En realidad, era la noche de Melania, el primer evento formal organizado por la oficina de la primera dama. Un comunicado oficial se encargó de explicar que el tema escogido para la cena era "renovación de primavera", una alegoría a una Casa Blanca que ha vuelto a la vida reluciendo con la deslumbrante experiencia sensorial de la eterna primavera, decía la nota. Aunque casi era peor la frase que el comunicado le atribuía a la primera dama: "El aroma a rosas y jazmín inunda el aire mientras damos gracias por esta gran nación y por la gloria de la renovación". Pero a pesar del lenguaje barroco, la anfitriona volvió a huir del protagonismo: lució un sencillo vestido negro y solo posó en una foto oficial.

El 'Oscargate eclipsó el baile del presidente

Mientras tanto, en Los Ángeles, Warren Beatty y Faye Dunaway abrían el sobre que no era… Trump no vio la ceremonia, pero opinó al día siguiente: "Creo que estaban tan concentrados en hablar de política que no supieron resolver bien el final", dijo en referencia al estrepitoso error por el que La La Land fue proclamada Mejor Película, cuando la estatuilla pertenecía a Moonlight. "Fue un poco triste.
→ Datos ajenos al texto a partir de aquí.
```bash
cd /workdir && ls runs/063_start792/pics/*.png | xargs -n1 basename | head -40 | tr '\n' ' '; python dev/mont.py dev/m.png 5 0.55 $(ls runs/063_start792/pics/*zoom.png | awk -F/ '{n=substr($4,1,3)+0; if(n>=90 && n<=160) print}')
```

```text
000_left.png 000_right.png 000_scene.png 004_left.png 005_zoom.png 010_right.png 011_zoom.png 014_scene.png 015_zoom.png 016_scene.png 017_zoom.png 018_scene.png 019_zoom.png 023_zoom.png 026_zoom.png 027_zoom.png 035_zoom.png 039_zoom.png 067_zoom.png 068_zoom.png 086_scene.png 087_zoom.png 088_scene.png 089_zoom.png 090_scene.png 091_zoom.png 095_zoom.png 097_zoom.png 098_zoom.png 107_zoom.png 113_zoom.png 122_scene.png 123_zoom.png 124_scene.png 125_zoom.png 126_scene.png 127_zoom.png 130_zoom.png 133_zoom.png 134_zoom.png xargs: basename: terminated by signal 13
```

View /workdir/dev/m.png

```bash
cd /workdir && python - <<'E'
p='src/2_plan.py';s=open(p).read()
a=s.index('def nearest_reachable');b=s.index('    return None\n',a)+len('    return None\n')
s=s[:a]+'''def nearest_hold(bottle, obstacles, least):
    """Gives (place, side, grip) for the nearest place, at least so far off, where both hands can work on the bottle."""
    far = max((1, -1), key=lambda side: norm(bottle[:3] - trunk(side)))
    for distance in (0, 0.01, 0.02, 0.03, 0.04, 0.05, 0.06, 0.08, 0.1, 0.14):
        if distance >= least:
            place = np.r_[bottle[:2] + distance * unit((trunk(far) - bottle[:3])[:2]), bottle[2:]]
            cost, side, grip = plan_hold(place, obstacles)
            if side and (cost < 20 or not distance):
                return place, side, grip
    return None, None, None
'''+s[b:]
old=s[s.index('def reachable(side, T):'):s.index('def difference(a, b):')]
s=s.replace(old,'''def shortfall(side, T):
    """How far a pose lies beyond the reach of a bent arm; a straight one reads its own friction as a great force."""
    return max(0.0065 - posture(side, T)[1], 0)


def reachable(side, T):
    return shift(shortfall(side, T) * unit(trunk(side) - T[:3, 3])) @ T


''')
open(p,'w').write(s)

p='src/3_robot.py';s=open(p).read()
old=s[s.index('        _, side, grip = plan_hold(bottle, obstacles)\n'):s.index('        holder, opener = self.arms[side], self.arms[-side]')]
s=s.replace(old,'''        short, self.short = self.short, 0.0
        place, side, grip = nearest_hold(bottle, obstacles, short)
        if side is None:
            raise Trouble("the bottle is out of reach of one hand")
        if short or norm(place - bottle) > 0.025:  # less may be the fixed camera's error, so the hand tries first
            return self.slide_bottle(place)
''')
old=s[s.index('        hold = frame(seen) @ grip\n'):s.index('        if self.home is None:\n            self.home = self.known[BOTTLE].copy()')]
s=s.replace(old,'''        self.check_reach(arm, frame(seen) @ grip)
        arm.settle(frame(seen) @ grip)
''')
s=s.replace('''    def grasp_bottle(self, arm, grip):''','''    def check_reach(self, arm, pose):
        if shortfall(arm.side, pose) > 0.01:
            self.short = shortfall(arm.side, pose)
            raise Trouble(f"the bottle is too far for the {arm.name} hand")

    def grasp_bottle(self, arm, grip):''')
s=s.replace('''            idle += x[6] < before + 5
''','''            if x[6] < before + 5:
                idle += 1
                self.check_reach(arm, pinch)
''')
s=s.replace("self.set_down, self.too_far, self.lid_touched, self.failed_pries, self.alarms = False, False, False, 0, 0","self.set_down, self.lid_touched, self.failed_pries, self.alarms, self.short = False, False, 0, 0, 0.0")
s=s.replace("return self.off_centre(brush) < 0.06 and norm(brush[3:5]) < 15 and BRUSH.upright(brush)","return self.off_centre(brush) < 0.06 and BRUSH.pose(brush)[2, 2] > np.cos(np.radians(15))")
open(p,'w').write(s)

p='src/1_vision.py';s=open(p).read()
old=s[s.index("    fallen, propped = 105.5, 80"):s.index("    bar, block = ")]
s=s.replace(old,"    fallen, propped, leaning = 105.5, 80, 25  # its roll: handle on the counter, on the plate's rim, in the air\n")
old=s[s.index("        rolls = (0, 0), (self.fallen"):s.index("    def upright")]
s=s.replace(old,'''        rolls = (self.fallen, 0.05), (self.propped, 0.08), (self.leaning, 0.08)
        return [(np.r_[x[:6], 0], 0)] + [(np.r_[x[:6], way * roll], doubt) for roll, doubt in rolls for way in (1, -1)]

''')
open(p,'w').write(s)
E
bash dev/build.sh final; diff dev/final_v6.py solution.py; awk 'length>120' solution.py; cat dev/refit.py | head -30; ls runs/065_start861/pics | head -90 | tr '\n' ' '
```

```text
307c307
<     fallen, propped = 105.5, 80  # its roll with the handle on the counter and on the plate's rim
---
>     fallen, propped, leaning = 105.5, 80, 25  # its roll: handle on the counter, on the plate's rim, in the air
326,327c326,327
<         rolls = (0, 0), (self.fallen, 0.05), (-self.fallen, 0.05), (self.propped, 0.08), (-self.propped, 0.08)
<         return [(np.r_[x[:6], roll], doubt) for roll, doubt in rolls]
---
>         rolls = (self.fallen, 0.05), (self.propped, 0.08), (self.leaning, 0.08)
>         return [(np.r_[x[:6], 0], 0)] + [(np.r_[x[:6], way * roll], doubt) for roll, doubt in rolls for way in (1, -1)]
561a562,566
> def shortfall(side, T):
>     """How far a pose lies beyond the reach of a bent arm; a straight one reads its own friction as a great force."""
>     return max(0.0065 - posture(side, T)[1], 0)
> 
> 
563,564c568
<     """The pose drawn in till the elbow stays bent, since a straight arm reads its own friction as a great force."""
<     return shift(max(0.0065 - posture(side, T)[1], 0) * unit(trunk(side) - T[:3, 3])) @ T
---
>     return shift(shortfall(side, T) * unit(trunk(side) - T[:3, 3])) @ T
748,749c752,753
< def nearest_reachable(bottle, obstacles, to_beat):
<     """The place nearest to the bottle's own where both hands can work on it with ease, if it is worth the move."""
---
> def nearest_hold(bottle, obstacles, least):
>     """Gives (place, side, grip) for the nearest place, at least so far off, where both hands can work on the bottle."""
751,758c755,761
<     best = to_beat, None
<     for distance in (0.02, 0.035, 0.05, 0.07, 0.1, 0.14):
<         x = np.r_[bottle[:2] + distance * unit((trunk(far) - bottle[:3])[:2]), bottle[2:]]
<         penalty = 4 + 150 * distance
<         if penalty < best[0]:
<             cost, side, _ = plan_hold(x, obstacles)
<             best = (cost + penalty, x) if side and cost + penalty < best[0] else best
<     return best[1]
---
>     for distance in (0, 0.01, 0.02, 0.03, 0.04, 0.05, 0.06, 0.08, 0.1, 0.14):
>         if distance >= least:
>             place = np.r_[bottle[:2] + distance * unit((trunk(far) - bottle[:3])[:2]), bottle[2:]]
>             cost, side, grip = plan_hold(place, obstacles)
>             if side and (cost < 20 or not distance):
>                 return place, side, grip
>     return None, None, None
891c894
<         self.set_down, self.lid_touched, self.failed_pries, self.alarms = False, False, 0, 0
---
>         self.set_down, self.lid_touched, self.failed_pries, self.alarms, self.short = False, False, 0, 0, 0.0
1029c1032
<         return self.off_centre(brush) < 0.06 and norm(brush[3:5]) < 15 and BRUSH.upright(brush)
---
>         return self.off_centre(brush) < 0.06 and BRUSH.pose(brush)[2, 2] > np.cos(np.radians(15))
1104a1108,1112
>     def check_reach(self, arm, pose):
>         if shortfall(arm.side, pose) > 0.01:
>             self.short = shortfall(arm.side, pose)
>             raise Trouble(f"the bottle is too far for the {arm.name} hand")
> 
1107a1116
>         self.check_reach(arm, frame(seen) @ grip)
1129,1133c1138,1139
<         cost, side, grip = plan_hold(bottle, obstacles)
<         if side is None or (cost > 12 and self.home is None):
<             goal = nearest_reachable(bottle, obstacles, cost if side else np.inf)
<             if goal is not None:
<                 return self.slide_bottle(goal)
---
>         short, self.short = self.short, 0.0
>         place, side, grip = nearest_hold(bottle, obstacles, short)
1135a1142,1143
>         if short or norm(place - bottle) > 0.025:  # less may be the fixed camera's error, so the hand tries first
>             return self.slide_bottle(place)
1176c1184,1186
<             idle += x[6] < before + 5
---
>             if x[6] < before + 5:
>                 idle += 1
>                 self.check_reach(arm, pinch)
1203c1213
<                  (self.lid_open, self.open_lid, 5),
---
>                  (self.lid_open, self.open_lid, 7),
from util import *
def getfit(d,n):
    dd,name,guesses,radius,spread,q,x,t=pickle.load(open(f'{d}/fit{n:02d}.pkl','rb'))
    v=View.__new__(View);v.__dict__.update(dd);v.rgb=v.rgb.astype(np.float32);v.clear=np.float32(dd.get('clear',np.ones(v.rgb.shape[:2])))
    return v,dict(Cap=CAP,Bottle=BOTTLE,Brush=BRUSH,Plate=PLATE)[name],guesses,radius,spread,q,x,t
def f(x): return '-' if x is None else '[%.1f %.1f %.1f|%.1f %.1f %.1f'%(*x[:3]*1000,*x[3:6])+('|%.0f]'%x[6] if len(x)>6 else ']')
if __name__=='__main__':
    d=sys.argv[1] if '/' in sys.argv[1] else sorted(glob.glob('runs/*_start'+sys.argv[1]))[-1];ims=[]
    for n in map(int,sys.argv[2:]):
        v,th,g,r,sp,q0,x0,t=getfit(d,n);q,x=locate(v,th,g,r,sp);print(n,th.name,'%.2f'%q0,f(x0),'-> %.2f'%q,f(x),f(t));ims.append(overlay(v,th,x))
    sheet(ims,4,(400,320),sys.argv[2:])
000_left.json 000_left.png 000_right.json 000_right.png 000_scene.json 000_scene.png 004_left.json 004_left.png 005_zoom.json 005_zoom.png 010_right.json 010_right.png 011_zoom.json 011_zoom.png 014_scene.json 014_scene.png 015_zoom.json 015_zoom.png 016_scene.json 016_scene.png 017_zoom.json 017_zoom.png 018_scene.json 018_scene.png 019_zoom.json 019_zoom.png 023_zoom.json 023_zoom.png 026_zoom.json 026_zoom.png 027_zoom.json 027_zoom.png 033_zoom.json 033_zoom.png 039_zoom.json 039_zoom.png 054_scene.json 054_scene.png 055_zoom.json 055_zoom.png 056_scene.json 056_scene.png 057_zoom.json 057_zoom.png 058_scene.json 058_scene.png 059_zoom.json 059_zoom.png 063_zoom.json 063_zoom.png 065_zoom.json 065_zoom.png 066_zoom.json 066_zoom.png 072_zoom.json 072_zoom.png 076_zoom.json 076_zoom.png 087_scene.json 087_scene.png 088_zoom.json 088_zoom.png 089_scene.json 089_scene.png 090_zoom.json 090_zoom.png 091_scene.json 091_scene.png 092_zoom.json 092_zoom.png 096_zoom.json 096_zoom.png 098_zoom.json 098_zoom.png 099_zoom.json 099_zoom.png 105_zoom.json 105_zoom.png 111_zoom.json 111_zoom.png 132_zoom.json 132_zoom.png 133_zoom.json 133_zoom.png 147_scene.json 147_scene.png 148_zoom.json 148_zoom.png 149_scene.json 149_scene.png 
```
No me pareció una noche demasiado glamurosa", comentó. Y sin embargo, el ‘Oscargate’ consiguió eclipsar el baile del presidente.

Autopromoción 'by' Ivanka

La obsesiva discreción de la first lady contrastó con el afán de protagonismo de Ivanka, que escogió un vestido de J. Mendel, valorado en 4.000 dólares. Aunque se desvinculó de su marca de ropa para evitar conflictos de intereses, la hija del presidente lució unos zapatos de su propia colección. Mientras varios grandes almacenes han dejado de distribuir su marca, ella ha contraatacado poniendo en práctica el arte de la autopromoción.

Muy hecho y con kétchup

Así le gusta la carne al presidente y así la pidió en su primera cena en Washington desde que es presidente. En la era Trump hasta el punto de cocción de sus filetes es motivo de controversia. Los medios han escrito decenas de artículos condenando su paladar, pero también sacando conclusiones de diván. "Una persona que camufla todo con kétchup es alguien que arregla sus problemas haciéndolos peores. Una persona que se niega a probar algo mejor es alguien que nunca mejorará las cosas", sentenciaba Eater, la popular web gastronómica.